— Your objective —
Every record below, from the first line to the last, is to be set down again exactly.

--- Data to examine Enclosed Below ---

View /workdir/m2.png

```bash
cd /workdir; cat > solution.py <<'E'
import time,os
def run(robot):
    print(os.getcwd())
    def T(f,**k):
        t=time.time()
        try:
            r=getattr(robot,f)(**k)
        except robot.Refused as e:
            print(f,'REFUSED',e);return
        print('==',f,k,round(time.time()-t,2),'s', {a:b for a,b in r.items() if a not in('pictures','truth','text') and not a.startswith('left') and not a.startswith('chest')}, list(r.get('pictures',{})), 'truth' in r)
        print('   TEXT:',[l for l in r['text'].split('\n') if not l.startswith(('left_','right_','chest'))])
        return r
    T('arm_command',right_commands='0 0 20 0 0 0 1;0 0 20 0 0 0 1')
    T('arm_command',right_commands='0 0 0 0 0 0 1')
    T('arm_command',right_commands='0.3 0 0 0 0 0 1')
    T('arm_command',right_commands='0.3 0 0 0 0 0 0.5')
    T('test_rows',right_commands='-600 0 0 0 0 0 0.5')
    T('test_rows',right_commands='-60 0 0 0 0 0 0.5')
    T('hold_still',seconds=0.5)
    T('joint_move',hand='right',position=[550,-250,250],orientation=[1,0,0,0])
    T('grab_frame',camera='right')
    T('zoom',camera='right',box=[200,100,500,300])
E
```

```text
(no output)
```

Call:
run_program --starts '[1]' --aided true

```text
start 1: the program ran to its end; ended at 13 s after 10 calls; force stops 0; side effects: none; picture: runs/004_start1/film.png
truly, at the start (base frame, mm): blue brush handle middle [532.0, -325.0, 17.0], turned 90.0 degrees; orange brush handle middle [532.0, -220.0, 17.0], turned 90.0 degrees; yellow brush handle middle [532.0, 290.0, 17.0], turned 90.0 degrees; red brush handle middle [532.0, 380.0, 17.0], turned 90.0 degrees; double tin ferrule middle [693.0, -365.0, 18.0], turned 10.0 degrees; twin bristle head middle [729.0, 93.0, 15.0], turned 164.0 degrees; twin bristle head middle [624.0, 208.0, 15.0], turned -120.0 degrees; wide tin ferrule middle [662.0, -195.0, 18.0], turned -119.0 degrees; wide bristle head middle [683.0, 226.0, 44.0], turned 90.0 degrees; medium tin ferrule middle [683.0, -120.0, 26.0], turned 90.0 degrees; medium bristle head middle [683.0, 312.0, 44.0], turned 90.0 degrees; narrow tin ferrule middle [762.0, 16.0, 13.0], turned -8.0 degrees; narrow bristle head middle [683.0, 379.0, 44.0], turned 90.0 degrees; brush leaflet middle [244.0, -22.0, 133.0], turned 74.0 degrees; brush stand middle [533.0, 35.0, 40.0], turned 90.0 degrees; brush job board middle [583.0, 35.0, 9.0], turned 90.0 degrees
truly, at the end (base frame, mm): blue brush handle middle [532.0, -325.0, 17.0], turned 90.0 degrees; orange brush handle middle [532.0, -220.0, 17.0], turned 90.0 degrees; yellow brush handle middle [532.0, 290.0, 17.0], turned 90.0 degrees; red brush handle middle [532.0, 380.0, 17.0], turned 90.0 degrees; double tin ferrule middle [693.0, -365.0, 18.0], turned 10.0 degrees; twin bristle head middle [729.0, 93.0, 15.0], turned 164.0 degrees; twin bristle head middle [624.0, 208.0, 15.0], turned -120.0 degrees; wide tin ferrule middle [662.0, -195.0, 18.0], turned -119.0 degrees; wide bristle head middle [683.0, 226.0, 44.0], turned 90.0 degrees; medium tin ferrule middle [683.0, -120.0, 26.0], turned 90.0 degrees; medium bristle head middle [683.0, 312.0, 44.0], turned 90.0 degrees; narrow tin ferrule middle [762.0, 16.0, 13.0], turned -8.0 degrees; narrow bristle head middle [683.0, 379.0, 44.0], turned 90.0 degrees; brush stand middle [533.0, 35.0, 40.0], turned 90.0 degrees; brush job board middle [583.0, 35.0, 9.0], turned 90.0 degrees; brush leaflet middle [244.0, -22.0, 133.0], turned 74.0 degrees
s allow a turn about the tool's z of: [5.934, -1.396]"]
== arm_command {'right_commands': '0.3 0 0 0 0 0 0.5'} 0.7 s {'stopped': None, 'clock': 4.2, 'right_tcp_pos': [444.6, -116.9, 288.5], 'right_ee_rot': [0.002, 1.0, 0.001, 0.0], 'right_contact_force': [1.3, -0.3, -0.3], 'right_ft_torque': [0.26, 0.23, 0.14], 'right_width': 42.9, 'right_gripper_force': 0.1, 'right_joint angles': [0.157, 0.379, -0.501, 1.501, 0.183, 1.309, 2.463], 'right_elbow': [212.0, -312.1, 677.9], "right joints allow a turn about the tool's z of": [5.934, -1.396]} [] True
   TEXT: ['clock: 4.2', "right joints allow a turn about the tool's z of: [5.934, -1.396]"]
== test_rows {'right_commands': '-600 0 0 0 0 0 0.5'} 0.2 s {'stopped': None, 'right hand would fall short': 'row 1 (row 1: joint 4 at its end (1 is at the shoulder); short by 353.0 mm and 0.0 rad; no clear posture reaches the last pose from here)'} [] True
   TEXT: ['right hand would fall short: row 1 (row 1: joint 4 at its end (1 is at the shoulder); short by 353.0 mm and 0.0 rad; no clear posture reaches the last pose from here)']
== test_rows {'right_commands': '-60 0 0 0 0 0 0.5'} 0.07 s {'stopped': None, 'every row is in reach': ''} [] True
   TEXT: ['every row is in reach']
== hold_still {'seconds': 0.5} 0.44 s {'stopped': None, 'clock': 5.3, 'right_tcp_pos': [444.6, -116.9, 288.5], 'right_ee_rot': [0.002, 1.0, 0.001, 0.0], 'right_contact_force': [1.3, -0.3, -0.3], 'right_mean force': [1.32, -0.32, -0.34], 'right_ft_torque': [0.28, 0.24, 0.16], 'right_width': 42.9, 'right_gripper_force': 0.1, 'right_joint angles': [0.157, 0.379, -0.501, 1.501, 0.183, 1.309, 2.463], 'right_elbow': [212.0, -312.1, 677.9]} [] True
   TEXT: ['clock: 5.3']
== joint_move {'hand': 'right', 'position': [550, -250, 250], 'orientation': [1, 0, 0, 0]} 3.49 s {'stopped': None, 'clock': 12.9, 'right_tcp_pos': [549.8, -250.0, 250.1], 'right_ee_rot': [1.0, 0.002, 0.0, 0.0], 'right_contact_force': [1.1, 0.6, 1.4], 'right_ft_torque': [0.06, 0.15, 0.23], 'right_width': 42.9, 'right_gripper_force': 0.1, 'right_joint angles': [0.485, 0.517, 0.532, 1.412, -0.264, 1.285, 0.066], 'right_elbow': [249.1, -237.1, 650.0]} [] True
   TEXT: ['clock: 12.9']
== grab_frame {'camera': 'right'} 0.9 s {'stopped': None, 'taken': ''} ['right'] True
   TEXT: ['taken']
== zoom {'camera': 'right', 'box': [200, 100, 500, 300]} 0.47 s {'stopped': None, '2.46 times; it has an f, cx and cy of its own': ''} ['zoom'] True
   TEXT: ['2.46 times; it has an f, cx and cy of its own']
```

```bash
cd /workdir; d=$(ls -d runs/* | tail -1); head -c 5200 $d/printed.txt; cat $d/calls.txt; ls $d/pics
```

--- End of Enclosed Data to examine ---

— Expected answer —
View /workdir/m2.png

```bash
cd /workdir; cat > solution.py <<'E'
import time,os
def run(robot):
    print(os.getcwd())
    def T(f,**k):
        t=time.time()
        try:
            r=getattr(robot,f)(**k)
        except robot.Refused as e:
            print(f,'REFUSED',e);return
        print('==',f,k,round(time.time()-t,2),'s', {a:b for a,b in r.items() if a not in('pictures','truth','text') and not a.startswith('left') and not a.startswith('chest')}, list(r.get('pictures',{})), 'truth' in r)
        print('   TEXT:',[l for l in r['text'].split('\n') if not l.startswith(('left_','right_','chest'))])
        return r
    T('arm_command',right_commands='0 0 20 0 0 0 1;0 0 20 0 0 0 1')
    T('arm_command',right_commands='0 0 0 0 0 0 1')
    T('arm_command',right_commands='0.3 0 0 0 0 0 1')
    T('arm_command',right_commands='0.3 0 0 0 0 0 0.5')
    T('test_rows',right_commands='-600 0 0 0 0 0 0.5')
    T('test_rows',right_commands='-60 0 0 0 0 0 0.5')
    T('hold_still',seconds=0.5)
    T('joint_move',hand='right',position=[550,-250,250],orientation=[1,0,0,0])
    T('grab_frame',camera='right')
    T('zoom',camera='right',box=[200,100,500,300])
E
```

```text
(no output)
```

Call:
run_program --starts '[1]' --aided true

```text
start 1: the program ran to its end; ended at 13 s after 10 calls; force stops 0; side effects: none; picture: runs/004_start1/film.png
truly, at the start (base frame, mm): blue brush handle middle [532.0, -325.0, 17.0], turned 90.0 degrees; orange brush handle middle [532.0, -220.0, 17.0], turned 90.0 degrees; yellow brush handle middle [532.0, 290.0, 17.0], turned 90.0 degrees; red brush handle middle [532.0, 380.0, 17.0], turned 90.0 degrees; double tin ferrule middle [693.0, -365.0, 18.0], turned 10.0 degrees; twin bristle head middle [729.0, 93.0, 15.0], turned 164.0 degrees; twin bristle head middle [624.0, 208.0, 15.0], turned -120.0 degrees; wide tin ferrule middle [662.0, -195.0, 18.0], turned -119.0 degrees; wide bristle head middle [683.0, 226.0, 44.0], turned 90.0 degrees; medium tin ferrule middle [683.0, -120.0, 26.0], turned 90.0 degrees; medium bristle head middle [683.0, 312.0, 44.0], turned 90.0 degrees; narrow tin ferrule middle [762.0, 16.0, 13.0], turned -8.0 degrees; narrow bristle head middle [683.0, 379.0, 44.0], turned 90.0 degrees; brush leaflet middle [244.0, -22.0, 133.0], turned 74.0 degrees; brush stand middle [533.0, 35.0, 40.0], turned 90.0 degrees; brush job board middle [583.0, 35.0, 9.0], turned 90.0 degrees
truly, at the end (base frame, mm): blue brush handle middle [532.0, -325.0, 17.0], turned 90.0 degrees; orange brush handle middle [532.0, -220.0, 17.0], turned 90.0 degrees; yellow brush handle middle [532.0, 290.0, 17.0], turned 90.0 degrees; red brush handle middle [532.0, 380.0, 17.0], turned 90.0 degrees; double tin ferrule middle [693.0, -365.0, 18.0], turned 10.0 degrees; twin bristle head middle [729.0, 93.0, 15.0], turned 164.0 degrees; twin bristle head middle [624.0, 208.0, 15.0], turned -120.0 degrees; wide tin ferrule middle [662.0, -195.0, 18.0], turned -119.0 degrees; wide bristle head middle [683.0, 226.0, 44.0], turned 90.0 degrees; medium tin ferrule middle [683.0, -120.0, 26.0], turned 90.0 degrees; medium bristle head middle [683.0, 312.0, 44.0], turned 90.0 degrees; narrow tin ferrule middle [762.0, 16.0, 13.0], turned -8.0 degrees; narrow bristle head middle [683.0, 379.0, 44.0], turned 90.0 degrees; brush stand middle [533.0, 35.0, 40.0], turned 90.0 degrees; brush job board middle [583.0, 35.0, 9.0], turned 90.0 degrees; brush leaflet middle [244.0, -22.0, 133.0], turned 74.0 degrees
s allow a turn about the tool's z of: [5.934, -1.396]"]
== arm_command {'right_commands': '0.3 0 0 0 0 0 0.5'} 0.7 s {'stopped': None, 'clock': 4.2, 'right_tcp_pos': [444.6, -116.9, 288.5], 'right_ee_rot': [0.002, 1.0, 0.001, 0.0], 'right_contact_force': [1.3, -0.3, -0.3], 'right_ft_torque': [0.26, 0.23, 0.14], 'right_width': 42.9, 'right_gripper_force': 0.1, 'right_joint angles': [0.157, 0.379, -0.501, 1.501, 0.183, 1.309, 2.463], 'right_elbow': [212.0, -312.1, 677.9], "right joints allow a turn about the tool's z of": [5.934, -1.396]} [] True
   TEXT: ['clock: 4.2', "right joints allow a turn about the tool's z of: [5.934, -1.396]"]
== test_rows {'right_commands': '-600 0 0 0 0 0 0.5'} 0.2 s {'stopped': None, 'right hand would fall short': 'row 1 (row 1: joint 4 at its end (1 is at the shoulder); short by 353.0 mm and 0.0 rad; no clear posture reaches the last pose from here)'} [] True
   TEXT: ['right hand would fall short: row 1 (row 1: joint 4 at its end (1 is at the shoulder); short by 353.0 mm and 0.0 rad; no clear posture reaches the last pose from here)']
== test_rows {'right_commands': '-60 0 0 0 0 0 0.5'} 0.07 s {'stopped': None, 'every row is in reach': ''} [] True
   TEXT: ['every row is in reach']
== hold_still {'seconds': 0.5} 0.44 s {'stopped': None, 'clock': 5.3, 'right_tcp_pos': [444.6, -116.9, 288.5], 'right_ee_rot': [0.002, 1.0, 0.001, 0.0], 'right_contact_force': [1.3, -0.3, -0.3], 'right_mean force': [1.32, -0.32, -0.34], 'right_ft_torque': [0.28, 0.24, 0.16], 'right_width': 42.9, 'right_gripper_force': 0.1, 'right_joint angles': [0.157, 0.379, -0.501, 1.501, 0.183, 1.309, 2.463], 'right_elbow': [212.0, -312.1, 677.9]} [] True
   TEXT: ['clock: 5.3']
== joint_move {'hand': 'right', 'position': [550, -250, 250], 'orientation': [1, 0, 0, 0]} 3.49 s {'stopped': None, 'clock': 12.9, 'right_tcp_pos': [549.8, -250.0, 250.1], 'right_ee_rot': [1.0, 0.002, 0.0, 0.0], 'right_contact_force': [1.1, 0.6, 1.4], 'right_ft_torque': [0.06, 0.15, 0.23], 'right_width': 42.9, 'right_gripper_force': 0.1, 'right_joint angles': [0.485, 0.517, 0.532, 1.412, -0.264, 1.285, 0.066], 'right_elbow': [249.1, -237.1, 650.0]} [] True
   TEXT: ['clock: 12.9']
== grab_frame {'camera': 'right'} 0.9 s {'stopped': None, 'taken': ''} ['right'] True
   TEXT: ['taken']
== zoom {'camera': 'right', 'box': [200, 100, 500, 300]} 0.47 s {'stopped': None, '2.46 times; it has an f, cx and cy of its own': ''} ['zoom'] True
   TEXT: ['2.46 times; it has an f, cx and cy of its own']
```

```bash
cd /workdir; d=$(ls -d runs/* | tail -1); head -c 5200 $d/printed.txt; cat $d/calls.txt; ls $d/pics
```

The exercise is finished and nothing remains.